Eunpa Lake Park isn’t actually built around a lake but an old, manmade agricultural reservoir. After reading the name I couldn’t stop singing, “Umpa, Lumpa, Dupa-dee-du…” Now the park is a gathering point for many people in Gunsan. There is a walkway that circles the whole lake and a bridge that cuts across the lake at about the halfway point. It was here that I decided last minute to plant a letterbox. We are always out and about and I think, “man this would be a great place to hide a letterbox” but I never have my supplies so I recently put together a few small boxes with blank carving rubber and keep a carving tool in my backpack.
From the park we caught a bus to Buan, a small town with around 60,000 people. Its population is shrinking each year due to people moving to the big cities but i’m not sure why. It’s situated about 20-30 minutes from the coast, seems like a little paradise, maybe if I lived there I would think otherwise. Getting off the bus I talked to a an American girl from Arizona. She had moved to Buan about 2 months ago to teach with the EPIK program, The same program I am doing.
We caught a taxi out to Ji’s grandma’s house. Our visit was unannounced but Ji said he grandma is always home just working in the garden.
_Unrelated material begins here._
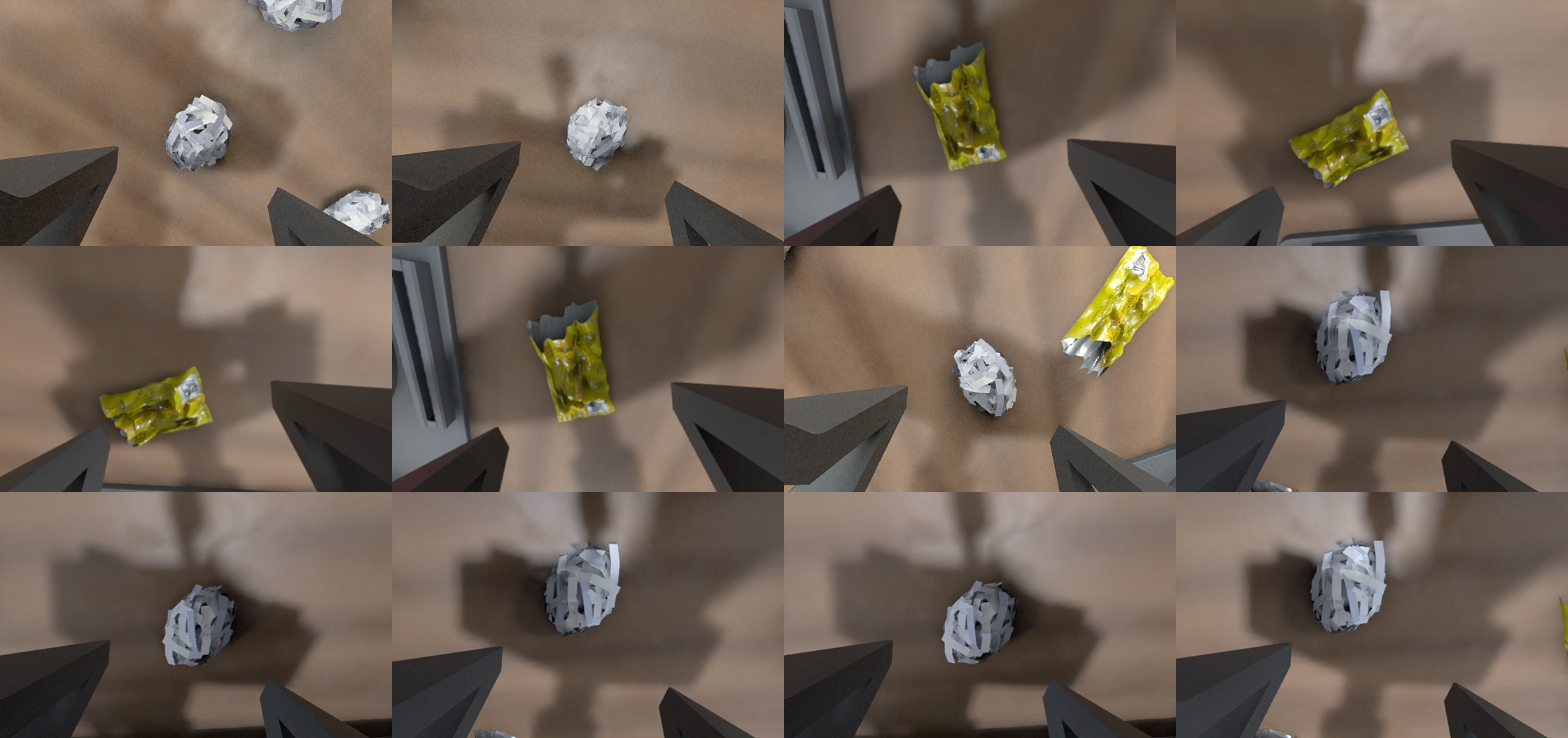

We stood around for an hour or so with groceries, being eaten by mosquitoes, waiting for her to come home from a neighbors house, its the only place she could have been since she doesn’t drive. Finally after the sun set and we had heard no word, we walked to a neighbors house. A little hunched over, elderly woman, wearing a visor and scarf over her head,met us at the driveway startled, in not sure but I have a feeling it was the sight of a “foreigner”.
Eventually she figured out who Ji was and told us that Ji’s Grandma went to the hospital the previous afternoon; something about working in the garden and hurting her hip. The Sun Withered woman offered to call a cab for us, then decided she too would go for a visit.
It wasn’t so much a hospital as a patient care facility. Her grandma turned out to be OK but needed some bed rest. Ji has an aunt that lives in Buan, near that hospital. She came to the hospital to visit also and offered to let us stay the night with her and her family and headed back to Seoul the following morning.